Brenden, "Levels of Help", colored pencil drawing,
Levels of Help
Brenden
The piece I made shows three hospital waiting rooms that have an identical base. In each room there are things that set each one apart. Each room is filled with discreet and hidden messages to show the injustice in the different hospitals.
One room is for the poor community that has no insurance or healthcare. The room is to show the discrimination in healthcare and hopefully show it needs to be stopped. The second room represents how if you don't have insurance you wont get care. The room also has a few signs of racial discrimination. The third and final room is hospital service for the wealthy. It shows how the wealthy get more privileges. Also, in the room you notice there is not much decoration. That is to show that they don't need as much stuff at those hospitals. The rich get treatments that make it so they don't have to come back again and again, unlike other hospitals where the patients do have to come back.
For the whole drawing process I used a normal pencil. When I was done I added a color to the piece with colored pencil. The poor room got a red color covering it. The middle class got blue. The rich got yellow to symbolize gold and its value.
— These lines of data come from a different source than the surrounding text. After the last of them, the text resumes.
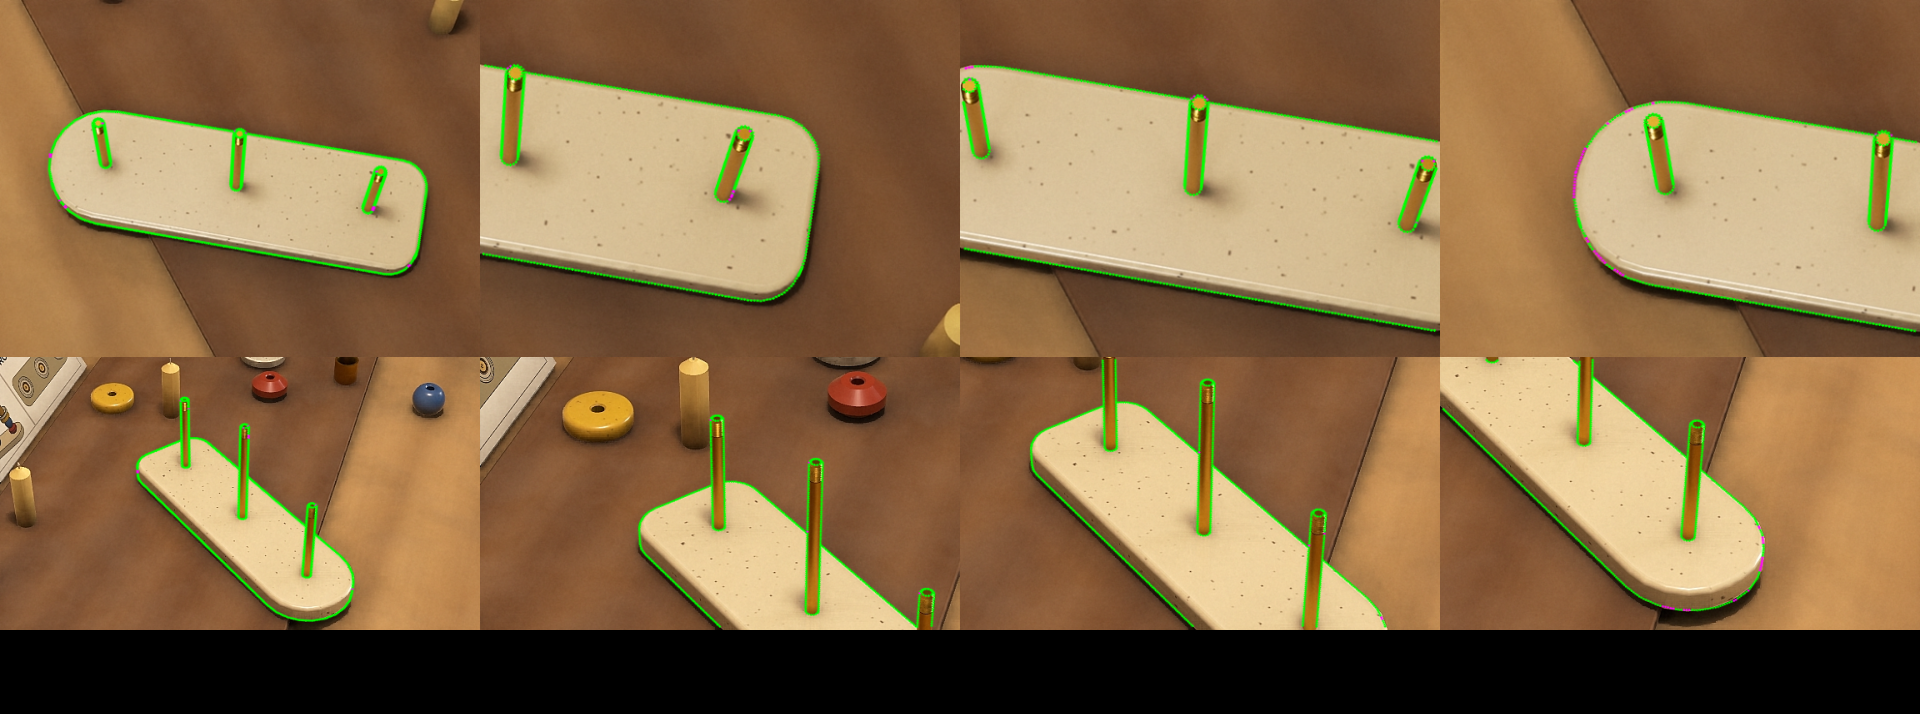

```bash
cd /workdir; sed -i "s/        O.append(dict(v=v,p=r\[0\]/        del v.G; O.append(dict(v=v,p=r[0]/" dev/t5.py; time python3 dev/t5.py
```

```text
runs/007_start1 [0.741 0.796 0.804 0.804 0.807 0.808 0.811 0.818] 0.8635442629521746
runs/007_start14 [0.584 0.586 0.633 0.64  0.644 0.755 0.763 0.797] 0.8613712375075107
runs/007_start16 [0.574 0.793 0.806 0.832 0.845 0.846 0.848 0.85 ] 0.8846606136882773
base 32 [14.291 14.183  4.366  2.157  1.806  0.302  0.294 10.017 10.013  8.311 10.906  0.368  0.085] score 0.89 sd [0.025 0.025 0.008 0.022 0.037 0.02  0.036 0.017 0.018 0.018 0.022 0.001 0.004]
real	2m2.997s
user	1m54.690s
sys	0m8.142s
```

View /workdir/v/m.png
Each color is a primary color to show how these are some primary health care issues, discrimination and money. The colored parts are not drawn “professionally” to symbolize how the healthcare isn't perfect. Far from it.
When the class and I were listening to rights that were being named off by the teachers, one caught my attention. I had heard about a law that was being debated upon for hospitals and how they can respond to those in need. If, for example, a man comes to the hospital with a bad injury, the hospital could reject them if they don't have insurance. Later, after researching the topic, I ran into a dead end. There wasn’t anything I could find on the potential law. I had the original intention to write mostly about the law, but I found that as of now not not many people at all want it to be passed, and that it isn't a pressing issue at this time. During the search for information, I found other issues that earlier I had dismissed. Those issues turned in to my art piece. Discrimination in the American healthcare system.